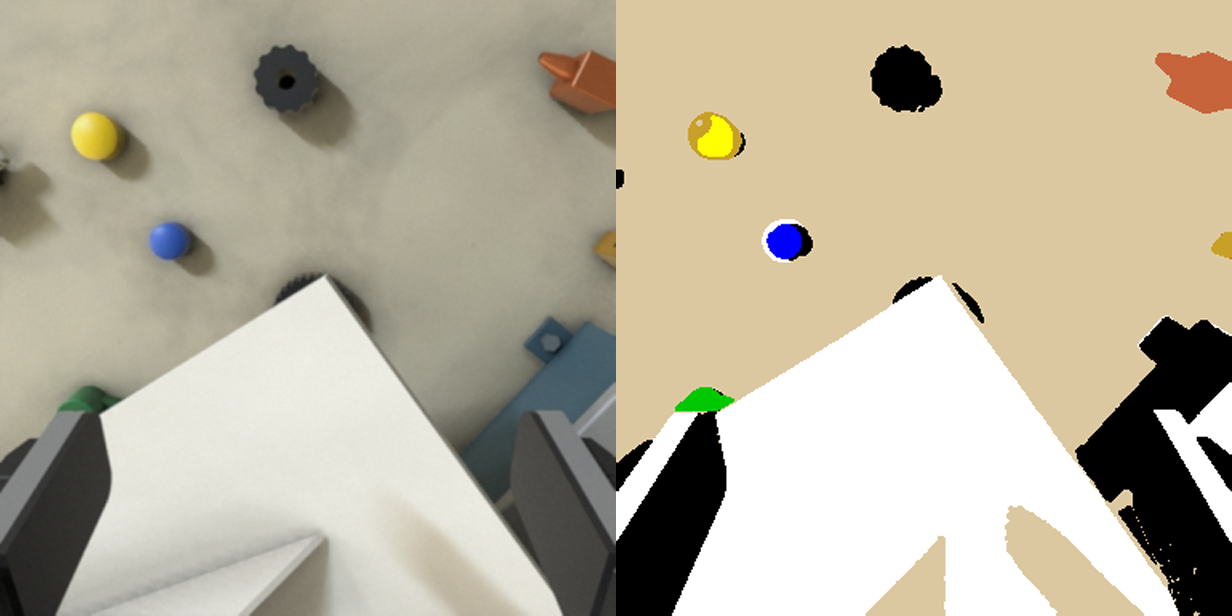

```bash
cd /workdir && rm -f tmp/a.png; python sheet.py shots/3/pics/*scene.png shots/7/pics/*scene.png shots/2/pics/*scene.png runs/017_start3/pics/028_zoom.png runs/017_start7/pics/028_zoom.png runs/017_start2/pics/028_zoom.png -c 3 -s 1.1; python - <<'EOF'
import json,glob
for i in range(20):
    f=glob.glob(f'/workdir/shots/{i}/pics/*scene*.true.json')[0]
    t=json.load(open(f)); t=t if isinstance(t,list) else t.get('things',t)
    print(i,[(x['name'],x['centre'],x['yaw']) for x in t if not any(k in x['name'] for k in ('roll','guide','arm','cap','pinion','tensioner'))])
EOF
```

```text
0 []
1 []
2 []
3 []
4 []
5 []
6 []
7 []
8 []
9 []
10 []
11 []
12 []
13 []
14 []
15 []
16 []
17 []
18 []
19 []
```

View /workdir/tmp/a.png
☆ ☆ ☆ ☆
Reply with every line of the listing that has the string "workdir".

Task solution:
cd /workdir && rm -f tmp/a.png; python sheet.py shots/3/pics/*scene.png shots/7/pics/*scene.png shots/2/pics/*scene.png runs/017_start3/pics/028_zoom.png runs/017_start7/pics/028_zoom.png runs/017_start2/pics/028_zoom.png -c 3 -s 1.1; python - <<'EOF'
    f=glob.glob(f'/workdir/shots/{i}/pics/*scene*.true.json')[0]
View /workdir/tmp/a.png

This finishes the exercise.